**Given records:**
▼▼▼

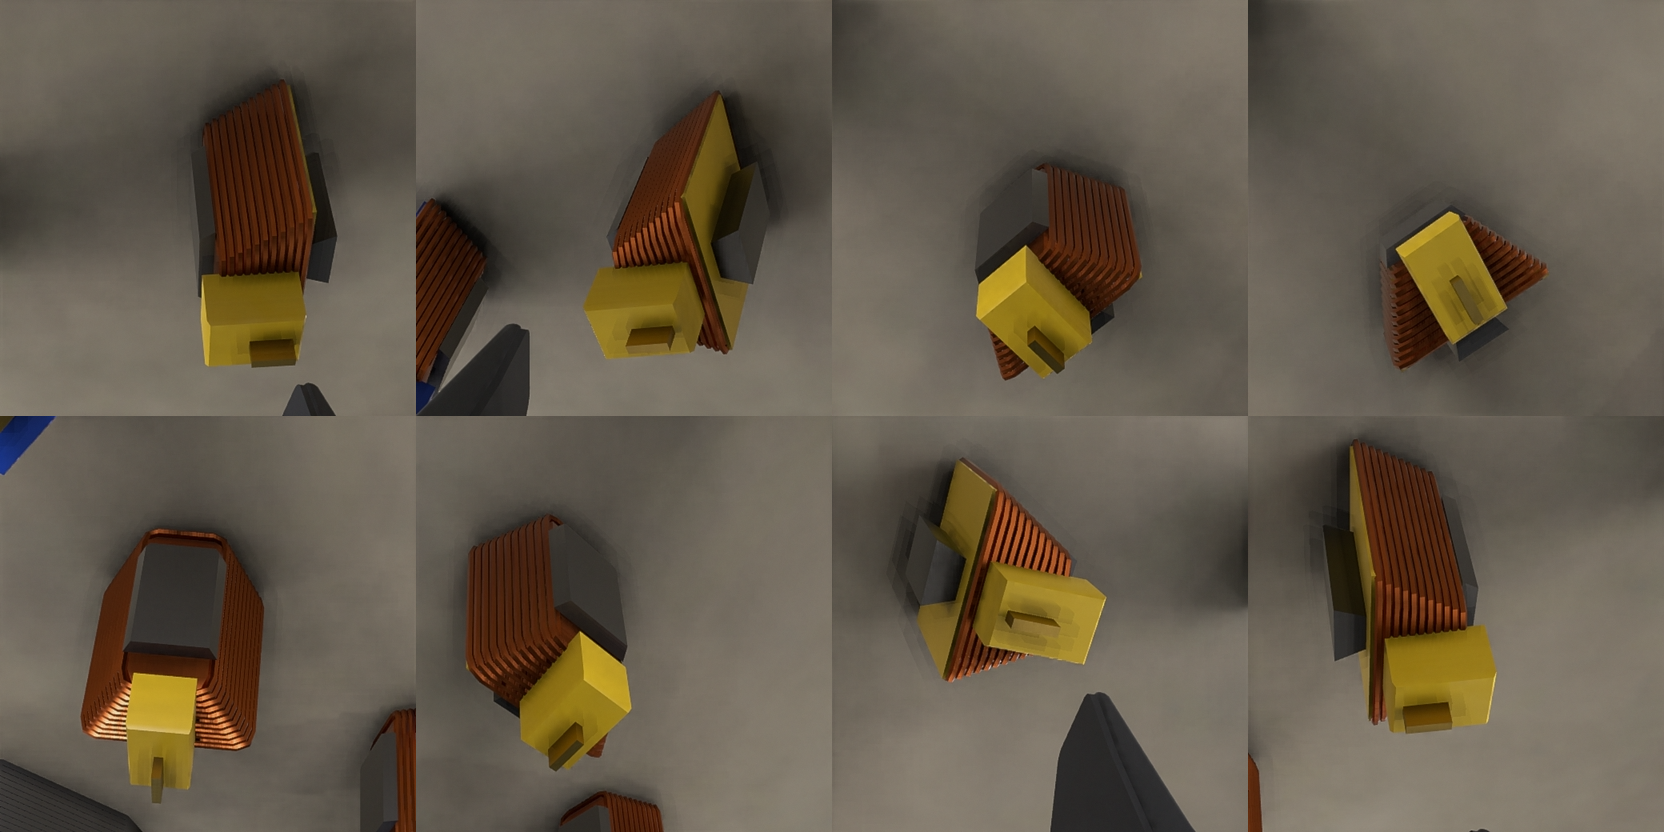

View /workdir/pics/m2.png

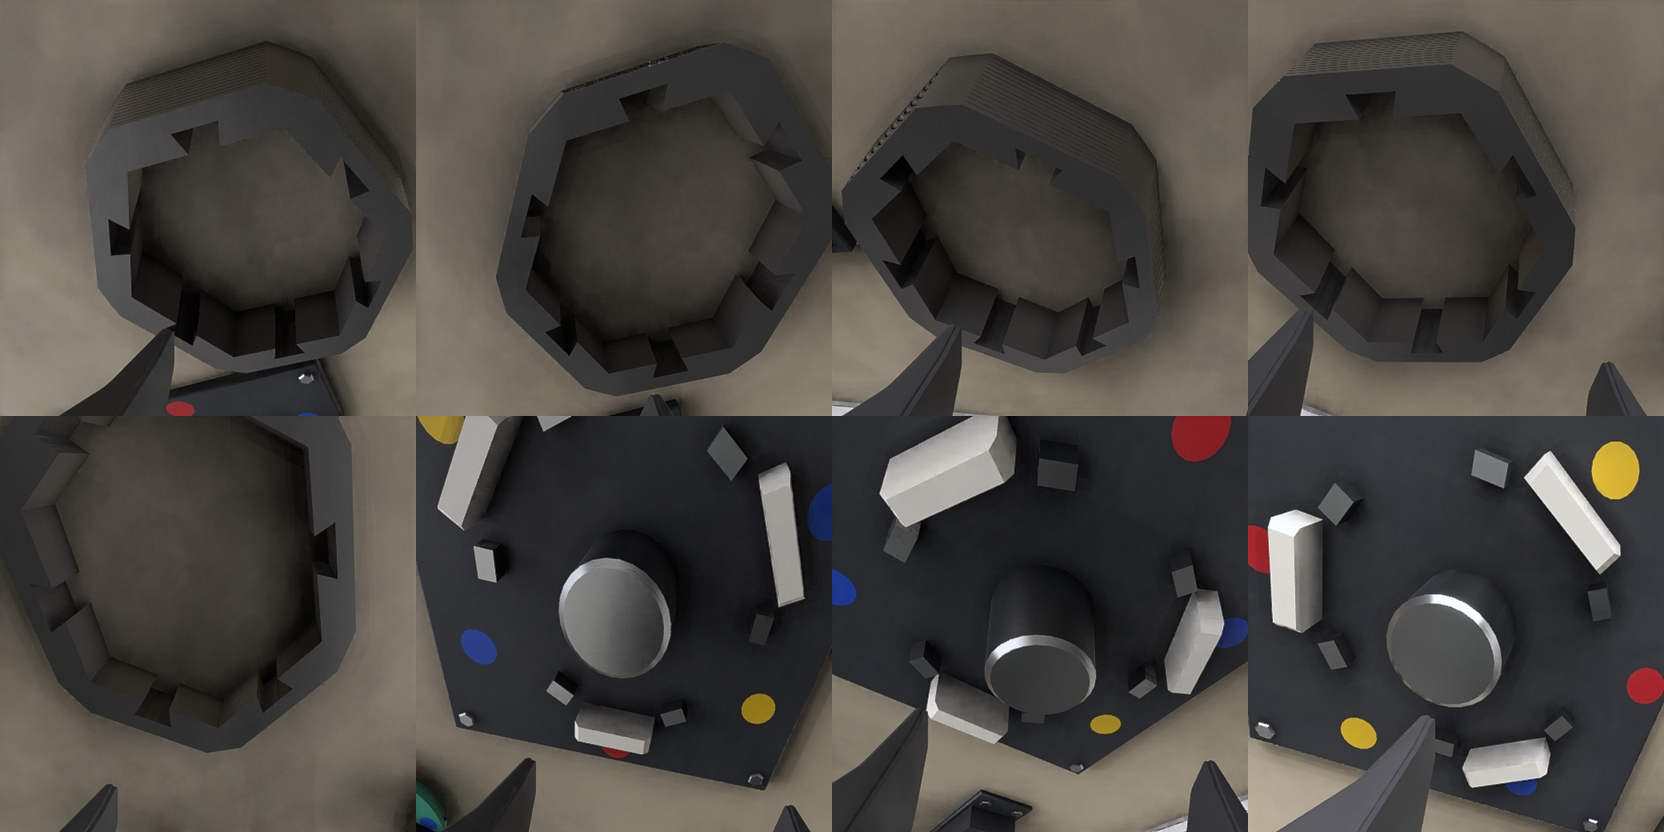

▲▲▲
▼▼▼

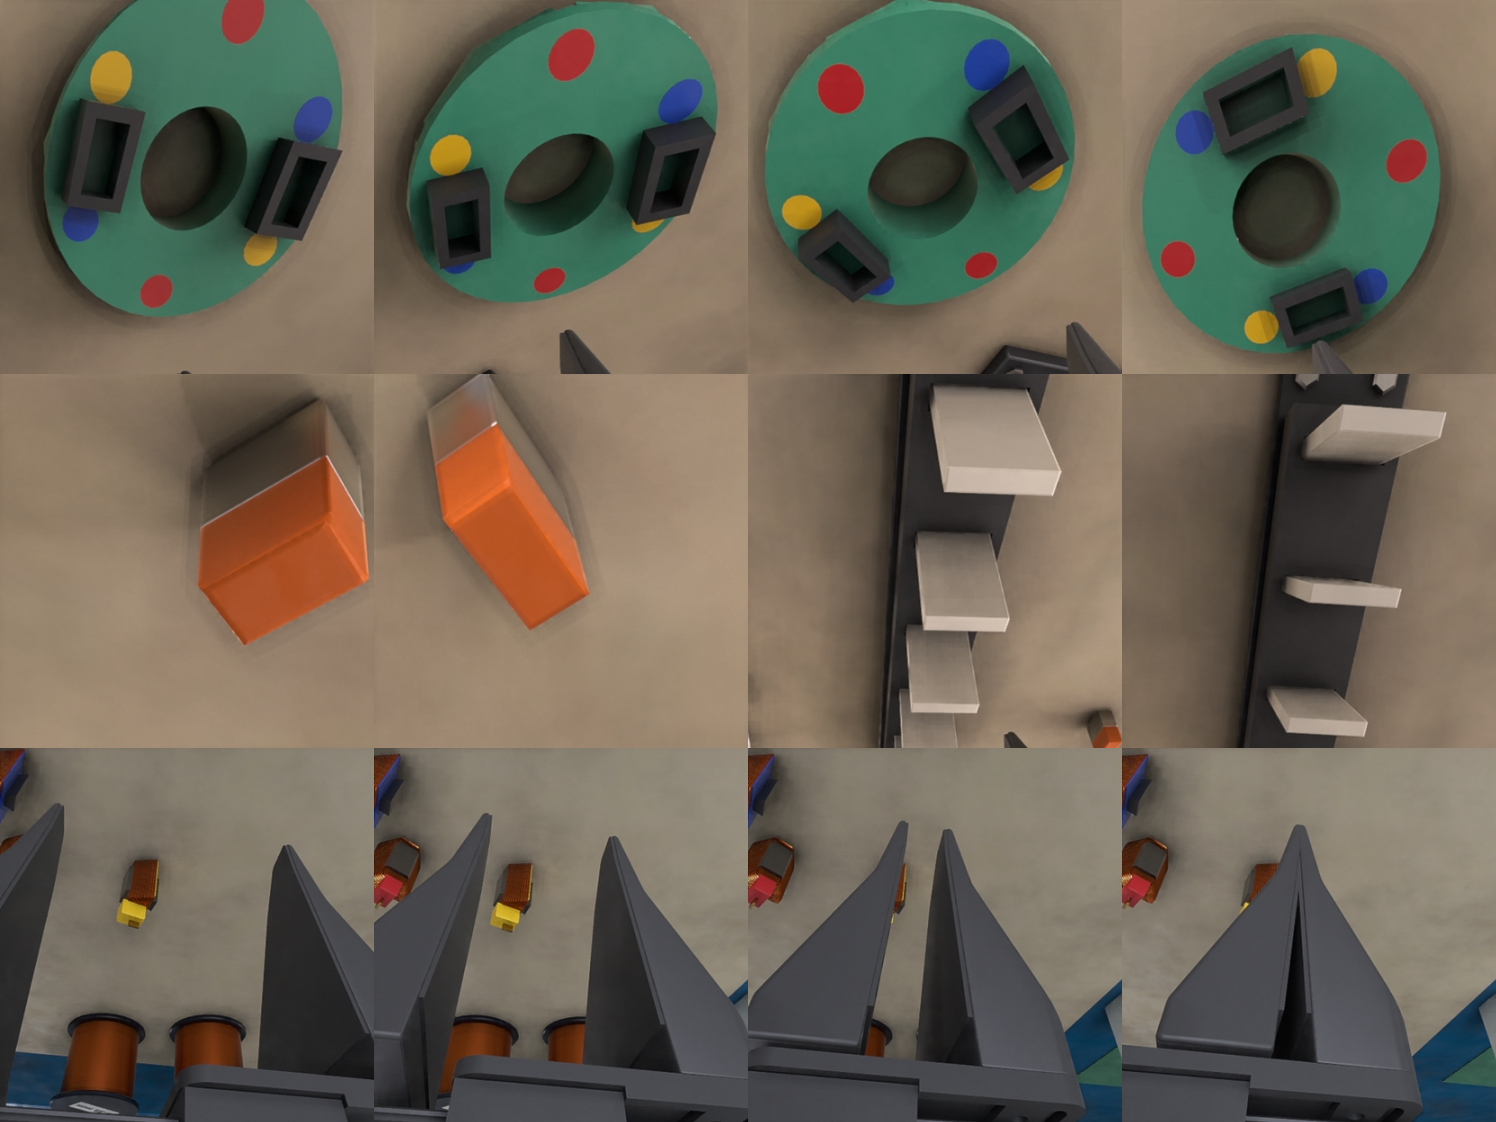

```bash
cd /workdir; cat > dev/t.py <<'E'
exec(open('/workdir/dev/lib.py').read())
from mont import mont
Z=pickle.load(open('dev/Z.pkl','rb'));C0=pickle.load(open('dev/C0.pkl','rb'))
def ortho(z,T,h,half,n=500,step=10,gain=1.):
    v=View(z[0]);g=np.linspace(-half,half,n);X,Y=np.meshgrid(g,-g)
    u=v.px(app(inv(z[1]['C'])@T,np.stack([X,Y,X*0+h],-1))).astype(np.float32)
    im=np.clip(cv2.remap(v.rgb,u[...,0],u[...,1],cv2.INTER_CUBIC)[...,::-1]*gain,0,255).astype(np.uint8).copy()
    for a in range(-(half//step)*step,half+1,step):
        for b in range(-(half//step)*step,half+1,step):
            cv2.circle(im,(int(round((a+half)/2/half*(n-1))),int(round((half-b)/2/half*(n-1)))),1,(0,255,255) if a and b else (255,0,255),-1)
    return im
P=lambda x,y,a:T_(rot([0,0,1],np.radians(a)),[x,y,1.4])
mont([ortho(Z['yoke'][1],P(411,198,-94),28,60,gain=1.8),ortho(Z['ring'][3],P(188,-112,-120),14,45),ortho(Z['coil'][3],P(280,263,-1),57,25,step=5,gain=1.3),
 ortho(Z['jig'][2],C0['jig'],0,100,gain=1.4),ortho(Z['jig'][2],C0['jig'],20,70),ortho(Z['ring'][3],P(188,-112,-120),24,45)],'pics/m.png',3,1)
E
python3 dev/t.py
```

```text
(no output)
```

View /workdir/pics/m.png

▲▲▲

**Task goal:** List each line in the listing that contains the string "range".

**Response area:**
    for a in range(-(half//step)*step,half+1,step):
        for b in range(-(half//step)*step,half+1,step):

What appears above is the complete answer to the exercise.